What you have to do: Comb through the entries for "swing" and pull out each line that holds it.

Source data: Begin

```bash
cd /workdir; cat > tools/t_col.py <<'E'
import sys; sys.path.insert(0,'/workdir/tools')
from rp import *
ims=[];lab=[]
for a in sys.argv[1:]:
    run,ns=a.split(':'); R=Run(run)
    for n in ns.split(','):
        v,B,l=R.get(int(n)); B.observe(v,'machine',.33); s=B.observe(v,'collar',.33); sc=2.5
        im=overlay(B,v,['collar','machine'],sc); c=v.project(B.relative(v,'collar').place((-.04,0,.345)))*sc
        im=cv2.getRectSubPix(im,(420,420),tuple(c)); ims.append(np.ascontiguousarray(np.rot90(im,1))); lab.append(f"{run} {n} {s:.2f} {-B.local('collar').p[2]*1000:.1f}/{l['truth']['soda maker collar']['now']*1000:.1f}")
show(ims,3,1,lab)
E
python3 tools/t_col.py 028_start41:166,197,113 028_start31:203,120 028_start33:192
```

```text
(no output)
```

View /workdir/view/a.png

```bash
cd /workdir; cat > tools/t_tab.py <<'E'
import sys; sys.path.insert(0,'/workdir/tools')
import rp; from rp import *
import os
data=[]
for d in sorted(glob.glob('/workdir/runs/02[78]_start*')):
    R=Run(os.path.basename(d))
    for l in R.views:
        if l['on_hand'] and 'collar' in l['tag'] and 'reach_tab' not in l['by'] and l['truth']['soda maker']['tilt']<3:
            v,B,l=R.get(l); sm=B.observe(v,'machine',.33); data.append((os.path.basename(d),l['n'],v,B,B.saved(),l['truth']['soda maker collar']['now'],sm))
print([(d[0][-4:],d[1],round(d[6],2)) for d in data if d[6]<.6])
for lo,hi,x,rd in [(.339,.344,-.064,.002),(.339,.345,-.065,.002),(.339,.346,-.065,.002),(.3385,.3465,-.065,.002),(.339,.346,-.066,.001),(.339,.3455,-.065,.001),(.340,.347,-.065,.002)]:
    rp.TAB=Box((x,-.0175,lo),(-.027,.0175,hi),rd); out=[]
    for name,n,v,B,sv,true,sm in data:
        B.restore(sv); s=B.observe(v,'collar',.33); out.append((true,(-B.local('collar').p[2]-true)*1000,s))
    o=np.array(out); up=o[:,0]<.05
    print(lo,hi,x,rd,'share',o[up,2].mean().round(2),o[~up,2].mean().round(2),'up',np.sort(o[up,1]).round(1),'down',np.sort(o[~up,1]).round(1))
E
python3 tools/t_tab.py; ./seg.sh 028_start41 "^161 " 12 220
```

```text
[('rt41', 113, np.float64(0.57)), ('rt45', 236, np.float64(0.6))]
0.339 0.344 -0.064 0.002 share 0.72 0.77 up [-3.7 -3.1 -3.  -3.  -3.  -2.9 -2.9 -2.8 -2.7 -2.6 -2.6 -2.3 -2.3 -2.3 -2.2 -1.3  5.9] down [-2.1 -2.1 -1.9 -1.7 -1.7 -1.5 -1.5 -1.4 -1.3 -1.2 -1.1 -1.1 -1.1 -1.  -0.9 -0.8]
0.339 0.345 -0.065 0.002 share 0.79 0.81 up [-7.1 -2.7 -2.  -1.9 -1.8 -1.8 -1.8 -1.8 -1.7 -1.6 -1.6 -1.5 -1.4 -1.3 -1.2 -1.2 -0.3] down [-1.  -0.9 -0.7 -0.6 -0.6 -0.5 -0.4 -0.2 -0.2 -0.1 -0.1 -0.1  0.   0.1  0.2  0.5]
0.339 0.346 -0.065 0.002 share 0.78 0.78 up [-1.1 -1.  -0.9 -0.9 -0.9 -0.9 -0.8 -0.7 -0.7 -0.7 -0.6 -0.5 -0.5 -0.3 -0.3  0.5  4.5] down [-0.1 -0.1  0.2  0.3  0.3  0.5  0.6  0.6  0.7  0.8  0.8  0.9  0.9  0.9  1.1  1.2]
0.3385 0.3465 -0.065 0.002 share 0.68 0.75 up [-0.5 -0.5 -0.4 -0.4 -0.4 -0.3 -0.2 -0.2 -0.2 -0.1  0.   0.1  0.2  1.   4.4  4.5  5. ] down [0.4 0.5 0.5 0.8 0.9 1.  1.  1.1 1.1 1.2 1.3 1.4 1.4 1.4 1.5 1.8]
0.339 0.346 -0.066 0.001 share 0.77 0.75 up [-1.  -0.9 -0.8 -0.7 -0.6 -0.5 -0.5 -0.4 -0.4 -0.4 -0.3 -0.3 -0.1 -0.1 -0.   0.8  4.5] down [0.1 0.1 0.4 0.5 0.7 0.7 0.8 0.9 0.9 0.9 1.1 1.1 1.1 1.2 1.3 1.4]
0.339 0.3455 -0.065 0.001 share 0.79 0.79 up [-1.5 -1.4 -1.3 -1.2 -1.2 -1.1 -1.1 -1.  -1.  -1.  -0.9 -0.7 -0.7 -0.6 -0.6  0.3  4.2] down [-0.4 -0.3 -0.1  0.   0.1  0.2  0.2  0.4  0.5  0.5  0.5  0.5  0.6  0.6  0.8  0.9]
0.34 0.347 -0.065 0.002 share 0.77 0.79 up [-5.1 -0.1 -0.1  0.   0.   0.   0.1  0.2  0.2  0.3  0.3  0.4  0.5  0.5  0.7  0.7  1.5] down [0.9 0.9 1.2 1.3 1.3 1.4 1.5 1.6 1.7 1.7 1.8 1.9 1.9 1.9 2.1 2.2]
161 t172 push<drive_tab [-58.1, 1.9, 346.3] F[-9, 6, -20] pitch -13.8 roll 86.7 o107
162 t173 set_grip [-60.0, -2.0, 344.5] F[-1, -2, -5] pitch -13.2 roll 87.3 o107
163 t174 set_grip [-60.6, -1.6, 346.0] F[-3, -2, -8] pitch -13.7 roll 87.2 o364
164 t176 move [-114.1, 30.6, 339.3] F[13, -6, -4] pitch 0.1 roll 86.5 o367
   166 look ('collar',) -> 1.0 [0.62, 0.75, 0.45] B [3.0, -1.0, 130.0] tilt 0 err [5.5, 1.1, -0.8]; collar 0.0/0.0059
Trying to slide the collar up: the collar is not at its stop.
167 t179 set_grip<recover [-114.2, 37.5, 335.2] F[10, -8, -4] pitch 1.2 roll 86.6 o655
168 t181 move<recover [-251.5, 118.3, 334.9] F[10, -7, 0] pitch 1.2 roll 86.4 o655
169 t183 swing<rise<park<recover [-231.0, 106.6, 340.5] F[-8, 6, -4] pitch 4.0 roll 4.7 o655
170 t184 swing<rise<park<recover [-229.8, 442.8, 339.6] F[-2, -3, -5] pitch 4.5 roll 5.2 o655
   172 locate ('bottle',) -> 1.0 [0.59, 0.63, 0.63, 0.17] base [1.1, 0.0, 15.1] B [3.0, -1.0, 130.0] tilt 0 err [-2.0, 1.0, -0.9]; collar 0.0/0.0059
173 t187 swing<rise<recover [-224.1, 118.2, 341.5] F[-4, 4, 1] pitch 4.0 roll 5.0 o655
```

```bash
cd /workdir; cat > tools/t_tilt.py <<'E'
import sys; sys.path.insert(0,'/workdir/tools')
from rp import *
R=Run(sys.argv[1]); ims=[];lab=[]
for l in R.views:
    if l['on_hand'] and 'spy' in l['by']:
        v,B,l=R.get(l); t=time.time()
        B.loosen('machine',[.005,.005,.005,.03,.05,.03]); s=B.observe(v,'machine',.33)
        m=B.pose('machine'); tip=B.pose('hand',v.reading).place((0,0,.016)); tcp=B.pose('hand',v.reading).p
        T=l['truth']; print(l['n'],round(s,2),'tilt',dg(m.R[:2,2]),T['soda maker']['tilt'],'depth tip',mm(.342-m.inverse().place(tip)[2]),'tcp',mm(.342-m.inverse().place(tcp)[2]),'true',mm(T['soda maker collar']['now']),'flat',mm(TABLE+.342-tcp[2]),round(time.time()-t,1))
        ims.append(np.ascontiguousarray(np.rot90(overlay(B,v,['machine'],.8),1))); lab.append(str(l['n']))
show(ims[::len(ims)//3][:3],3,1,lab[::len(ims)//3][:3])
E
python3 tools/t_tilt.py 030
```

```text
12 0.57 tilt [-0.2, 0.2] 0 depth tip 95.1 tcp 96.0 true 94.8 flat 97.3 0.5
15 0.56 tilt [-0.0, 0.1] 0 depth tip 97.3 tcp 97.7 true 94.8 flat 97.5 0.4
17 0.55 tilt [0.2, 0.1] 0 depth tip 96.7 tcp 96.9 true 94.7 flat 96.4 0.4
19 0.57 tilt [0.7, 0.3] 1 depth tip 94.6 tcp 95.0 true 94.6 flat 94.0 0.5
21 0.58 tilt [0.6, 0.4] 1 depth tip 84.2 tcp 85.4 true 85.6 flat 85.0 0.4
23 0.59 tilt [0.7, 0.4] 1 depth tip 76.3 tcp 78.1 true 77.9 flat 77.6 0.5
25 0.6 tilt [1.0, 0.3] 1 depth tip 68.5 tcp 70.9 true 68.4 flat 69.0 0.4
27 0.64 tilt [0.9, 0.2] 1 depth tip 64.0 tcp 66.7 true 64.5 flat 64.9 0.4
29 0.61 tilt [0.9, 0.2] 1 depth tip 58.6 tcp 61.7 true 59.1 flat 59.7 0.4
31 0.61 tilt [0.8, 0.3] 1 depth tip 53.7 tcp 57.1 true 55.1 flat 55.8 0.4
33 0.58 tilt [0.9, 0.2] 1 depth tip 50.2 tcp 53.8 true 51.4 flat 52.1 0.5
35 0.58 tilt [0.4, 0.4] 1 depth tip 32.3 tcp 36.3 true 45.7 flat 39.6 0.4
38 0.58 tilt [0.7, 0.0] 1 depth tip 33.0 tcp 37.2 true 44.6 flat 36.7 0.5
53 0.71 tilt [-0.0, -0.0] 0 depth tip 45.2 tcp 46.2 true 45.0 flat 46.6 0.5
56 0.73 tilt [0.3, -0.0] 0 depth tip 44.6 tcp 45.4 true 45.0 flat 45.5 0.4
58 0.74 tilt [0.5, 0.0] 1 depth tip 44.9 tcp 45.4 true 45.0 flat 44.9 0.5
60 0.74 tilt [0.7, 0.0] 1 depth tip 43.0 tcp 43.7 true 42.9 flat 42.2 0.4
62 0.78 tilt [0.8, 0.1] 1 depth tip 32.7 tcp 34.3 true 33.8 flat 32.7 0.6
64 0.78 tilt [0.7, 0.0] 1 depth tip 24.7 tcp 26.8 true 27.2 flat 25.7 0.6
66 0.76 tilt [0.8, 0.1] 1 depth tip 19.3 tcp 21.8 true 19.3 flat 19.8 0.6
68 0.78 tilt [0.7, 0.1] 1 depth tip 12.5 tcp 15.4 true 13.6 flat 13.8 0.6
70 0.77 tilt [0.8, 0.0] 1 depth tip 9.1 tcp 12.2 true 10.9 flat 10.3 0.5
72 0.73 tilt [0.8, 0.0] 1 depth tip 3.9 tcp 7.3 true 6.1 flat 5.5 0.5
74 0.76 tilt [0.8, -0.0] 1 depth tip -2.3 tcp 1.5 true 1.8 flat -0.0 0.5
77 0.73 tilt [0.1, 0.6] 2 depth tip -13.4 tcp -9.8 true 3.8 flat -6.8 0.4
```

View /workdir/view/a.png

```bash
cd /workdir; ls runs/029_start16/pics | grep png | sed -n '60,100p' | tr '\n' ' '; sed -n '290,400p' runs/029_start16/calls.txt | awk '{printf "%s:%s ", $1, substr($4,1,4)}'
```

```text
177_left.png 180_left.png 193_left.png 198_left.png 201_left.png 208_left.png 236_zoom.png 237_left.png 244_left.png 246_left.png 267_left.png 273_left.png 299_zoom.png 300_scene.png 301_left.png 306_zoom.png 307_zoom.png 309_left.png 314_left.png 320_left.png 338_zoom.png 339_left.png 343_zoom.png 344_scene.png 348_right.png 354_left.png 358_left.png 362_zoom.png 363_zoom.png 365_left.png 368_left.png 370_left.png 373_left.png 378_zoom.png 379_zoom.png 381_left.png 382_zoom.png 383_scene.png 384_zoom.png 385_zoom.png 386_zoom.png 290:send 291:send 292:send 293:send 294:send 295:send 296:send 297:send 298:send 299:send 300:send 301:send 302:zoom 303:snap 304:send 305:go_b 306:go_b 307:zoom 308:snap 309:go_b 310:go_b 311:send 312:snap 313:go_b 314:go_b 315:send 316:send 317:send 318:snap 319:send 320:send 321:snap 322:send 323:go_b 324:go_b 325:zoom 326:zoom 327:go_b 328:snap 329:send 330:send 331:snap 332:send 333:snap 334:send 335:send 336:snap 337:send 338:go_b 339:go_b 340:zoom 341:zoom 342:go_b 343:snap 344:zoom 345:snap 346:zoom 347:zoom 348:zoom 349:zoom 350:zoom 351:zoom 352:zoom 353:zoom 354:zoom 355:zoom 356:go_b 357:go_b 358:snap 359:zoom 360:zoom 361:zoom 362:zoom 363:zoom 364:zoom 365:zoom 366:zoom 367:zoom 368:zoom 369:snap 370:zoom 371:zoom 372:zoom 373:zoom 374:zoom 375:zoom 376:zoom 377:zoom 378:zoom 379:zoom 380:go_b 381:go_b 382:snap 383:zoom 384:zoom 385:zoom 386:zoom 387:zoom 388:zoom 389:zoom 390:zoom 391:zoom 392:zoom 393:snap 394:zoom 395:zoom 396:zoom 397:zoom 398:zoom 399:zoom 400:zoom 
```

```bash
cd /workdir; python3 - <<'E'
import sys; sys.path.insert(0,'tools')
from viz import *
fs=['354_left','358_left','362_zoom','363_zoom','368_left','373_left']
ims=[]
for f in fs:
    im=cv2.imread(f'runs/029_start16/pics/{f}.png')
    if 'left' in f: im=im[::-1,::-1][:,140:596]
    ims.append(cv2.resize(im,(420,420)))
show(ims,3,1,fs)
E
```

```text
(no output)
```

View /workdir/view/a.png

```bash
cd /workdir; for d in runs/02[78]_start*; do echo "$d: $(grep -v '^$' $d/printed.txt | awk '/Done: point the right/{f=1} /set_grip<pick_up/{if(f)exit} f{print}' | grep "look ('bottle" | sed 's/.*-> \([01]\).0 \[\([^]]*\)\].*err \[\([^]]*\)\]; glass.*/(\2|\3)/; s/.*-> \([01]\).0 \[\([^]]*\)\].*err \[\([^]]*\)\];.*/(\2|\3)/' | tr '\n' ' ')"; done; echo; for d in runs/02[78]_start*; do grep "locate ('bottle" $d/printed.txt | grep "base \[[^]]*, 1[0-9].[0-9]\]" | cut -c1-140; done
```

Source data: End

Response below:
169 t183 swing<rise<park<recover [-231.0, 106.6, 340.5] F[-8, 6, -4] pitch 4.0 roll 4.7 o655
170 t184 swing<rise<park<recover [-229.8, 442.8, 339.6] F[-2, -3, -5] pitch 4.5 roll 5.2 o655
173 t187 swing<rise<recover [-224.1, 118.2, 341.5] F[-4, 4, 1] pitch 4.0 roll 5.0 o655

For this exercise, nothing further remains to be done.